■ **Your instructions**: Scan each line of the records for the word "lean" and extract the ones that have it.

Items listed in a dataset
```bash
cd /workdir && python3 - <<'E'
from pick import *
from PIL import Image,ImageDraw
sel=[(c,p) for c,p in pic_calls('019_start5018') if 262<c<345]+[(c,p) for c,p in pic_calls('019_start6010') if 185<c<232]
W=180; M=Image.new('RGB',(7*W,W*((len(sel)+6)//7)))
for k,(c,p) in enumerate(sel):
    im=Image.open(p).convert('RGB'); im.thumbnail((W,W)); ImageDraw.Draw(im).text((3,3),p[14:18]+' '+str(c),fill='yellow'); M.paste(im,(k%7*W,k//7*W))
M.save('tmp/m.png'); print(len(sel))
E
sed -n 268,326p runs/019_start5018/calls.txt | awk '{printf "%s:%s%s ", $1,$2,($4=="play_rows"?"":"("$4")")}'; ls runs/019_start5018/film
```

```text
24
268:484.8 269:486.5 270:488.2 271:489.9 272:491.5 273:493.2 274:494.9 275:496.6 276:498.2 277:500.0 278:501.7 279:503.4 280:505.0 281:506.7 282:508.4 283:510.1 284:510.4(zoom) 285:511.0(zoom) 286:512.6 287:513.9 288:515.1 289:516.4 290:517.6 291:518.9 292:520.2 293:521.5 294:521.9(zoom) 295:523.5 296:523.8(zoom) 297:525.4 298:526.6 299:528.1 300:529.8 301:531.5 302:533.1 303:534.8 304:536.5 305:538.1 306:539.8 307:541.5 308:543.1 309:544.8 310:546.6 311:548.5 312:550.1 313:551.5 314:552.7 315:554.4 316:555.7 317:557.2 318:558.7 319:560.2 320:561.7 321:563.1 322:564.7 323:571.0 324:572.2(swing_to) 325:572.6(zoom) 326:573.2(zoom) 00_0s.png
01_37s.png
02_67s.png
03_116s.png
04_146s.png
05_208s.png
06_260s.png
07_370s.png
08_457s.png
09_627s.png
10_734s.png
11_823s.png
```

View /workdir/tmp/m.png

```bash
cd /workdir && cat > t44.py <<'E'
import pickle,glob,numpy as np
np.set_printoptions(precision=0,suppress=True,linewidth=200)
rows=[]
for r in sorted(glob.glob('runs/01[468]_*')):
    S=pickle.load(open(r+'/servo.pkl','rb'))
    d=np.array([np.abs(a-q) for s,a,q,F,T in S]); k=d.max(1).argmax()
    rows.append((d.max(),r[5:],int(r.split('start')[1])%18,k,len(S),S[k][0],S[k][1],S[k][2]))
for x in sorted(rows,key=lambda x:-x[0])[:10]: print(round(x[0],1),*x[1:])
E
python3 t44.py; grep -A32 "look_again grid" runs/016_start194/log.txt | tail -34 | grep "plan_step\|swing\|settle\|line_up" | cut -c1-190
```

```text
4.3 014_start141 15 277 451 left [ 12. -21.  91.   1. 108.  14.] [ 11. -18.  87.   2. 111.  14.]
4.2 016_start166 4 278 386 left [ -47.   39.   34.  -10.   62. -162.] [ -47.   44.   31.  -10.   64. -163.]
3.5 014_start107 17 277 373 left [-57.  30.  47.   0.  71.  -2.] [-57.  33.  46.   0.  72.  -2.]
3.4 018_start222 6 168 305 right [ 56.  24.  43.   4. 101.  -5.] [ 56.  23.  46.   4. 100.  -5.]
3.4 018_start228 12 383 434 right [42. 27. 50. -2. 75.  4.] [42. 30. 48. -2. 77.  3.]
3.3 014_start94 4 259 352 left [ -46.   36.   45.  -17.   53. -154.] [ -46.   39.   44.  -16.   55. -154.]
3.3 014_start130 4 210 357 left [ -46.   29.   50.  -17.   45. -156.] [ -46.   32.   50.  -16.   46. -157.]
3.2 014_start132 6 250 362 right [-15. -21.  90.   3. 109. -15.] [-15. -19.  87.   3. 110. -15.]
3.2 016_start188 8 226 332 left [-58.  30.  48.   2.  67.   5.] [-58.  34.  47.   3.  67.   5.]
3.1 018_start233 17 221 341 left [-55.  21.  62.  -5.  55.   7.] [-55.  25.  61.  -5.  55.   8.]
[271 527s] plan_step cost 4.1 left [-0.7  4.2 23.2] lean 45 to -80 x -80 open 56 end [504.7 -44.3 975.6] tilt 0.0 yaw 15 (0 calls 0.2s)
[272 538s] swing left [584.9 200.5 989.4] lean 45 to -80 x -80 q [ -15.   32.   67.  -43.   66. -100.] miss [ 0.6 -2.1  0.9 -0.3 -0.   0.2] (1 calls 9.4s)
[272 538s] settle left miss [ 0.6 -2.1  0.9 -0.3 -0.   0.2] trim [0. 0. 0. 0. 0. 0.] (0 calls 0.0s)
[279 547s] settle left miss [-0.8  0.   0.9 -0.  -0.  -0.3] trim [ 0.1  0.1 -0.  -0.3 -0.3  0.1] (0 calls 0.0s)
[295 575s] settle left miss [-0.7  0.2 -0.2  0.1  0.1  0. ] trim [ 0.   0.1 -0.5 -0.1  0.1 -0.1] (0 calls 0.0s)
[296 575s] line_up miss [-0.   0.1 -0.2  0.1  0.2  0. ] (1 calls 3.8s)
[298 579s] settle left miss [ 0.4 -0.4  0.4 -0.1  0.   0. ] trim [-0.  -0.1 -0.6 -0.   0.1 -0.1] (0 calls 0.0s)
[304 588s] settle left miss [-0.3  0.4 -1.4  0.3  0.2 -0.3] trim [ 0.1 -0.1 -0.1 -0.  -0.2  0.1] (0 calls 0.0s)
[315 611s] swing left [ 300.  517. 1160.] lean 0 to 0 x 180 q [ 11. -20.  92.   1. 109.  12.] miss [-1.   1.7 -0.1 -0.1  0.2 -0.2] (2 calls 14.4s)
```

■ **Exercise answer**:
[271 527s] plan_step cost 4.1 left [-0.7  4.2 23.2] lean 45 to -80 x -80 open 56 end [504.7 -44.3 975.6] tilt 0.0 yaw 15 (0 calls 0.2s)
[272 538s] swing left [584.9 200.5 989.4] lean 45 to -80 x -80 q [ -15.   32.   67.  -43.   66. -100.] miss [ 0.6 -2.1  0.9 -0.3 -0.   0.2] (1 calls 9.4s)
[315 611s] swing left [ 300.  517. 1160.] lean 0 to 0 x 180 q [ 11. -20.  92.   1. 109.  12.] miss [-1.   1.7 -0.1 -0.1  0.2 -0.2] (2 calls 14.4s)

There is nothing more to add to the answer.